Manpower Training. To its credit, the Nixon Administration is trying many ways to boost productivity. Budget Chief George Shultz has called for the use of "productivity bargaining" in labor negotiations, tying wage boosts more closely to increased gains in output per man-hour. Since management will almost surely have to give labor a fat pay package in the current steel negotiations (see following story), the White House hopes that the companies will at least be able to win some reforms of work rules to stimulate productivity. President Nixon is also considering direct Government aid, in the form of subsidies or tax credits, to increase business research and development.

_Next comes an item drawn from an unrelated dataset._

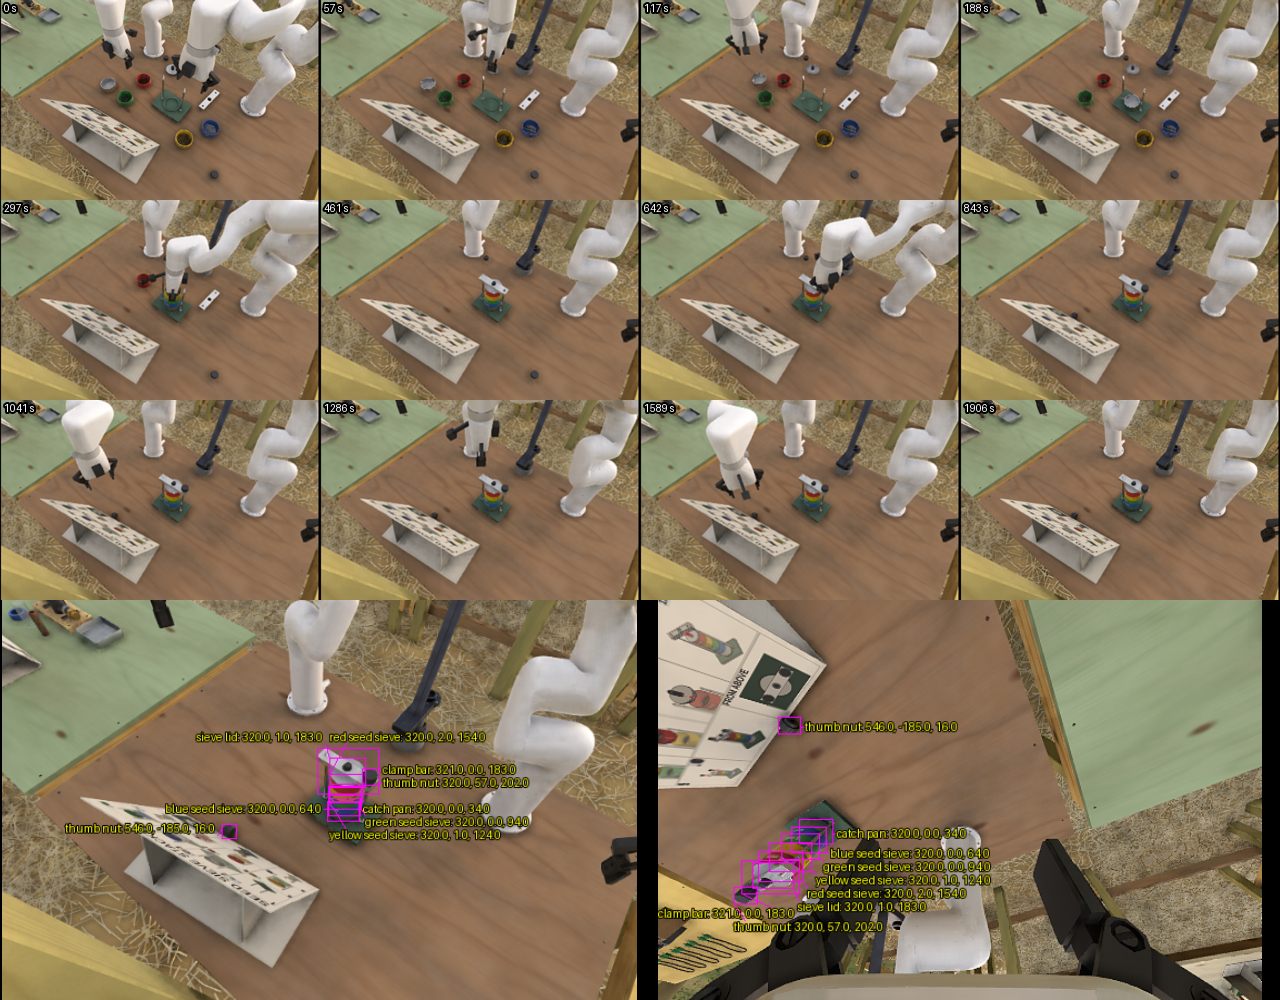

Business could become more productive if Congress restored the 7% investment tax credit that led to a boom in capital spending during the 1960s. New tax credits would make it easier for companies to buy such highly automated gear as "robot" machines that perform heavy or dirty jobs that few people want. Most important, Congress and private business would do well to spend much more on manpower training programs, particularly for the nation's blacks. M.I.T. Economist Lester C. Thurow calculates that if all the nation's blacks could get jobs that they are now capable of holding, their productiveness would lift the gross national product by 1%. And if blacks were trained up to the whites' average level of skills, the G.N.P. would rise by another 3%. By Thurow's reckoning, all that would cost the nation $80 billion in manpower training programs over the next several years. But it would increase the G.N.P. by at least $40 billion a year--which amounts to a most productive 50% return on investment in the first year alone.